Attribute charts are always explicit — never inferred
p, np, c, and u are only ever produced when you ask for them by name.
mfgQC infers variables charts from subgroup size, but it cannot tell from the
numbers alone whether a column of integers is a measurement (variables) or a
count of defectives/defects (attribute) — 7 could be a thickness reading or
seven rejects. The choice of attribute family also encodes a model assumption
(binomial for p/np, Poisson for c/u) that only you know. So mfgQC requires you
to declare it. For p, np (constant-\(n\) only), and u you supply the sample size
via n= — a column name for per-point sizes (giving stepped limits when they
vary), a constant int, or None to fall back to a size role.
Override worked example: force I-MR¶
Even with subgrouped continuous data you may want individuals (e.g. you don't trust
the subgrouping).
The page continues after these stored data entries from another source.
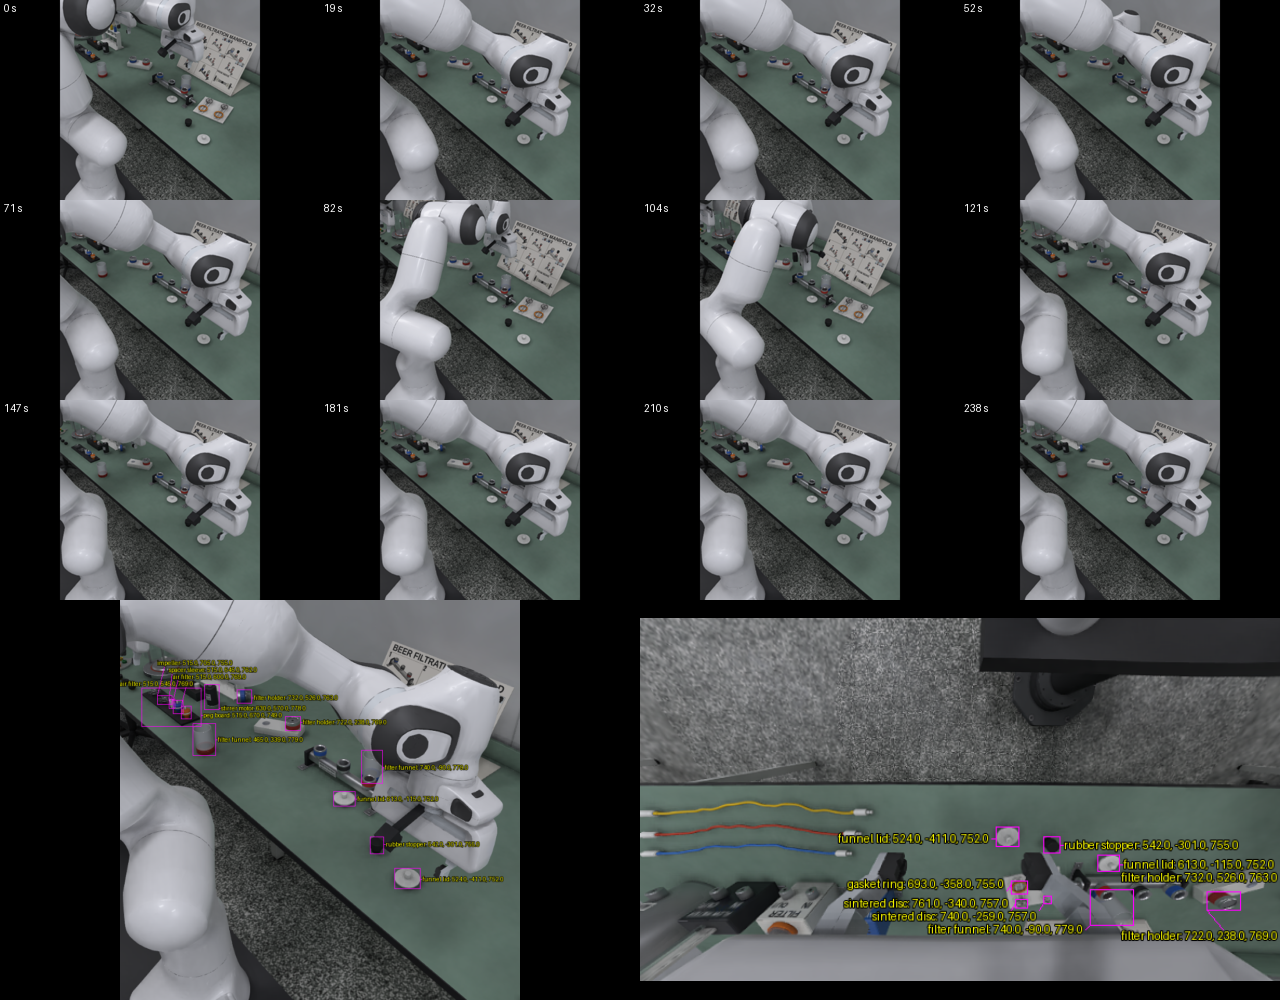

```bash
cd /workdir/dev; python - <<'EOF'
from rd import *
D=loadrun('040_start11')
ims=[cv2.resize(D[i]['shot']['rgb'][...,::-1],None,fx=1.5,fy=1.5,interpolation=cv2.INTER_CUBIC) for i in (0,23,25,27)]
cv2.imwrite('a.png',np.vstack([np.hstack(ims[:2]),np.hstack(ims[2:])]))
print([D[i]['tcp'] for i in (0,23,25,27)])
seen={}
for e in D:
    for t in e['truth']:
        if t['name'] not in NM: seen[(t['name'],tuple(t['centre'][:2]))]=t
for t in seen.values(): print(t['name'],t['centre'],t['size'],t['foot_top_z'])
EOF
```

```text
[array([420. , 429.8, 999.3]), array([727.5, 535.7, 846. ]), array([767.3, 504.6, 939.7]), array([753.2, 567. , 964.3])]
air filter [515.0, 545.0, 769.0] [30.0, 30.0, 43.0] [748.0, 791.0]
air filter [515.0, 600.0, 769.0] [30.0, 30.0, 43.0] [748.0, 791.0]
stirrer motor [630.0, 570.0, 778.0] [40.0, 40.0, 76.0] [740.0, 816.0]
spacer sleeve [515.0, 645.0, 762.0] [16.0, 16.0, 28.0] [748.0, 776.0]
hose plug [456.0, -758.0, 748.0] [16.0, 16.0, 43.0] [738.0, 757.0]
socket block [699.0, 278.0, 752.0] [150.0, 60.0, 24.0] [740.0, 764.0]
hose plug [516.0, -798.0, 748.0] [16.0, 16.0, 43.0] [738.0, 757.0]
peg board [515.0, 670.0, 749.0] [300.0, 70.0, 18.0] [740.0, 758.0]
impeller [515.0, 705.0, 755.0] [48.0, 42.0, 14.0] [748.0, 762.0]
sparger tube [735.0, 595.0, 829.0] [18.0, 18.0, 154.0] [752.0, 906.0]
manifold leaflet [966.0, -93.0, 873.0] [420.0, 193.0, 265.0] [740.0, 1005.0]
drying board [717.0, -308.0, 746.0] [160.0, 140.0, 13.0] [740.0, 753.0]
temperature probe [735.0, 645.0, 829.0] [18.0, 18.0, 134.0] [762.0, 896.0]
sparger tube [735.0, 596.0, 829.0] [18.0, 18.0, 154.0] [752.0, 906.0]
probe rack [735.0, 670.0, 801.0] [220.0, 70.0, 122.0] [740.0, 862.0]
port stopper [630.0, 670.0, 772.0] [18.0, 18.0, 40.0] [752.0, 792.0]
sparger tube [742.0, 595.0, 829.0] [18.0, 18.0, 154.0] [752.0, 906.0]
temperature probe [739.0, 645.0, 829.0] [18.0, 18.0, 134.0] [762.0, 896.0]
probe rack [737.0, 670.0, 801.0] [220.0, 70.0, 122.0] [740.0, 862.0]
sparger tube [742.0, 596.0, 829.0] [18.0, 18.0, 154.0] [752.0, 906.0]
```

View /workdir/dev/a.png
Pass kind="i_mr" on a plain measure column and each row is
treated as its own size-1 subgroup:
import numpy as np, pandas as pd, mfgqc
rng = np.random.default_rng(3)
ind = pd.DataFrame({"thickness": np.round(rng.normal(12.0, 0.4, size=30), 3)})
qc = mfgqc.load(ind, measure="thickness")
print(qc.control_chart(kind="i_mr"))
Control Chart: i_mr (specified); rules=nelson
=============================================
Individual: CL=12.023 UCL=13.35 LCL=10.697
MR: CL=0.49872 UCL=1.6293 LCL=0
Out-of-control signals: 2
point 2 (dispersion): nelson_1 - one point beyond control limits
point 10 (dispersion): nelson_1 - one point beyond control limits
Assumption checks:
[PASS] independence (lag-1 autocorrelation): r=-0.144, p=0.43; n=30
The moving-range (dispersion) panel is checked independently, so a point whose moving range blows up is flagged even when the individual value stays inside its own limits.
Attribute chart example¶
A p-chart for fraction defective: name the defective-count column as the
measure and pass the inspected sample size with n=.
defects = pd.DataFrame({
"defectives": [3, 5, 2, 4, 6, 1, 3, 5, 8, 2, 4, 3, 7, 2, 5],
"inspected": [100] * 15,
})
qc = mfgqc.load(defects, measure="defectives")
print(qc.control_chart(kind="p", n="inspected"))
Control Chart: p (specified); rules=nelson
==========================================
Proportion (p): CL=0.04 UCL=0.098788 LCL=0
Out-of-control signals: none (process in control)
Assumption checks:
[PASS] dispersion (chi-square dispersion): dispersion ratio 1.04, p=0.407; n=15 [low power]
A c-chart for total defects per inspection unit needs no n= (constant area of
opportunity):
cdf = pd.DataFrame({"flaws": [7, 3, 5, 9, 4, 6, 2, 8, 5, 14, 3, 6, 4, 5, 7]})
qc = mfgqc.load(cdf, measure="flaws")
print(qc.control_chart(kind="c"))
Control Chart: c (specified); rules=nelson
==========================================
Count (c): CL=5.8667 UCL=13.133 LCL=0
Out-of-control signals: 1
point 10 (location): nelson_1 - one point beyond 3 sigma
Assumption checks:
[PASS] dispersion (chi-square dispersion): dispersion ratio 1.51, p=0.0993; n=15 [low power]
What the chart checks for you¶
Every chart does two things beyond drawing limits:
- It reports run-rule violations. The default ruleset is
rules="nelson"(passrules="western_electric"for the WE zone tests). Each signal lists the point, the panel (location or dispersion), and the rule that fired — see Run rules for the full rule set and what each one means. Signals are reported, never auto-removed. - It checks independence. Variables charts run a lag-1 autocorrelation test and
attach the result as an assumption check (the
[PASS]/[FAIL] independenceline above). Control-chart limits assume successive points are independent; if they are autocorrelated, the limits are too tight and you will see false alarms. mfgQC tells you — it does not silently widen the limits.
Before you judge capability¶
Stability first, capability second
A capability index (\(C_p\), \(C_{pk}\), \(P_{pk}\)) only means something for a process that is in statistical control. Establish stability with the control chart — confirm there are no run-rule signals and that independence holds — before you compute capability on the same data. Computing capability on an out-of-control process produces a number that does not predict future performance. Run the control chart first; only once it is clean does the capability study describe a stable process.